Every week now, Tunisian newspapers carry death notices of another young man killed in Syria, Iraq and even Libya, a tragic sign of how Tunisia’s relatively trouble-free political transition allowed a hardline religious undercurrent to surface.

Many were students, unemployed and middle class, rather than desperately poor. Some lived in marginalised rural communities, and most were taken in by extremist recruiters who found fertile ground in Tunisia’s post revolutionary freedom.

“It’s not about money,” said Mohammed Ikbel Ben Rajeb, whose organisation, RATTA, provides help to families of young men in Syria and Iraq. “Those who go to Syria really believe they are going there to find their eternity, their paradise.”

One of the Arab world’s most secular countries, Tunisia struggled after its 2011 revolution with a fierce, sometimes violent, debate over the role of Islam in the political world and with the rise of ultra-conservative Salafists. After Islamist militants killed two secular opposition leaders last year, the country righted its transition.

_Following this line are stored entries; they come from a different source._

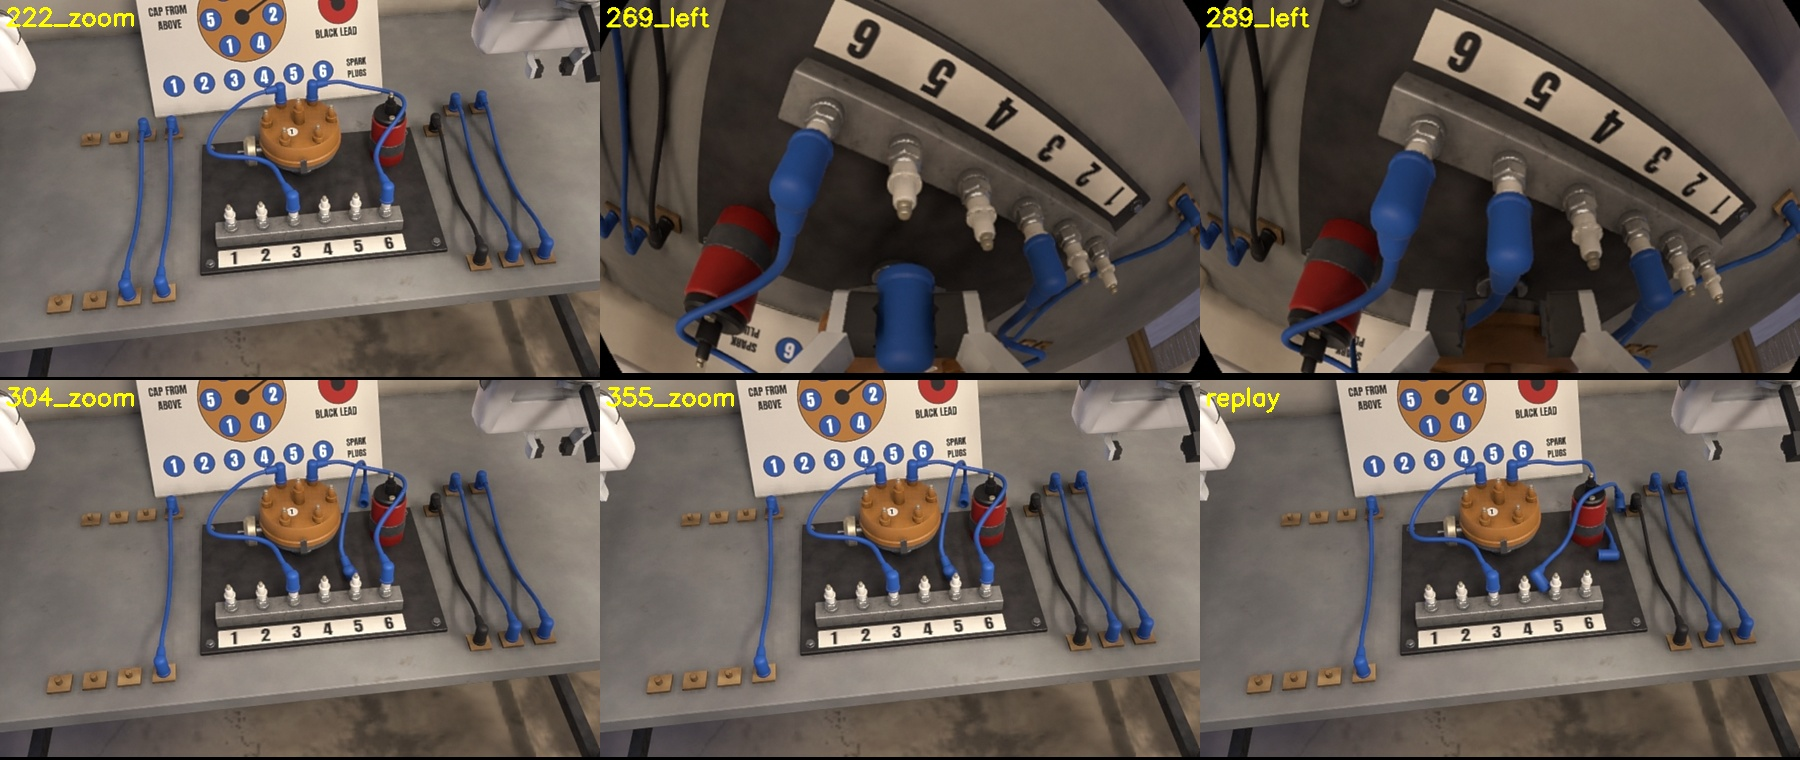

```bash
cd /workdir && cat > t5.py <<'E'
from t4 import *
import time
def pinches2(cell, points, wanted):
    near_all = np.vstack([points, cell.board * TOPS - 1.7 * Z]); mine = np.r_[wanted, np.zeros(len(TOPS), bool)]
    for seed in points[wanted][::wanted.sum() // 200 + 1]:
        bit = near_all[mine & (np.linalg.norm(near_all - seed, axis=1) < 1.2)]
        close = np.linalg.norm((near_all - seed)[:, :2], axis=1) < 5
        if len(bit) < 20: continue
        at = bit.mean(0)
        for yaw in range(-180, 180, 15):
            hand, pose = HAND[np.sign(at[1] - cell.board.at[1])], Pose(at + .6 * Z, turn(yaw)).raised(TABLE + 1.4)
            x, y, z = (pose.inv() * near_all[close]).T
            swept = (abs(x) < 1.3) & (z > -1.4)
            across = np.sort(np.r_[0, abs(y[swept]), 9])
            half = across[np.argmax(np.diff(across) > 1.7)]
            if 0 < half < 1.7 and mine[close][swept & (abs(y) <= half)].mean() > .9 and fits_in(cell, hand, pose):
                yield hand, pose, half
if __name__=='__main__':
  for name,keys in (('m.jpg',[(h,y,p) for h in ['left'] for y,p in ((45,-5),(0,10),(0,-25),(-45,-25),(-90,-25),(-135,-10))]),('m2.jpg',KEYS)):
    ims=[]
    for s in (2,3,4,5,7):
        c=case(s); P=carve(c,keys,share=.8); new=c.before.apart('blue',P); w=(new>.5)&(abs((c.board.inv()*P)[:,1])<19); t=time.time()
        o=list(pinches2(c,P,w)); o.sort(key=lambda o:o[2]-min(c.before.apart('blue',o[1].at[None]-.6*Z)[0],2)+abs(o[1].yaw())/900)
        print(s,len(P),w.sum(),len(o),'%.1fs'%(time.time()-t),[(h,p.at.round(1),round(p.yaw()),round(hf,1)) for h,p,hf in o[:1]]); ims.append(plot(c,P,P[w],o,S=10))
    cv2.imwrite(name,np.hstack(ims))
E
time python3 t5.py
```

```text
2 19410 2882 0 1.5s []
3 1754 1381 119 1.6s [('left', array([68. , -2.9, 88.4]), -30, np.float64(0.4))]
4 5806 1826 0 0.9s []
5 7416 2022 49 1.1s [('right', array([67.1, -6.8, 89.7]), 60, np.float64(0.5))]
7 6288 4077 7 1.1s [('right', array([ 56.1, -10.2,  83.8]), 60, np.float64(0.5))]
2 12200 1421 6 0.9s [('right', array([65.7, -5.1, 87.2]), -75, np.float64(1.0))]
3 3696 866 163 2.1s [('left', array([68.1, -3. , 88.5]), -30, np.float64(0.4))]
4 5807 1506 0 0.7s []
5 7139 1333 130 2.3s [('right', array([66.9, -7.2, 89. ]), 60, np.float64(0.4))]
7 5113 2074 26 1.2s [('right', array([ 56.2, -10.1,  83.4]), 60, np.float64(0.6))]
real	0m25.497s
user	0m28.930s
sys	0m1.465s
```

There were parliamentary elections in October and a presidential vote will be held on Sunday.

The government arrested 1,500 suspected militants this year, and took many mosques back from the hands of radical imams.

“These places should be for prayer and not for giving extremist speeches, talks that incite people to violence and terrorism,” Prime Minister Mehdi Jomaa told Reuters.

But ultra-conservative Islamists complain the government crackdown impinges on their freedoms.

“What we are living now is a repression of mosques,” said Abd Arrahem Kamoun, a conservative preacher who was dismissed in the government crackdown. “Today it is harder to control the younger salafists after all the repression.”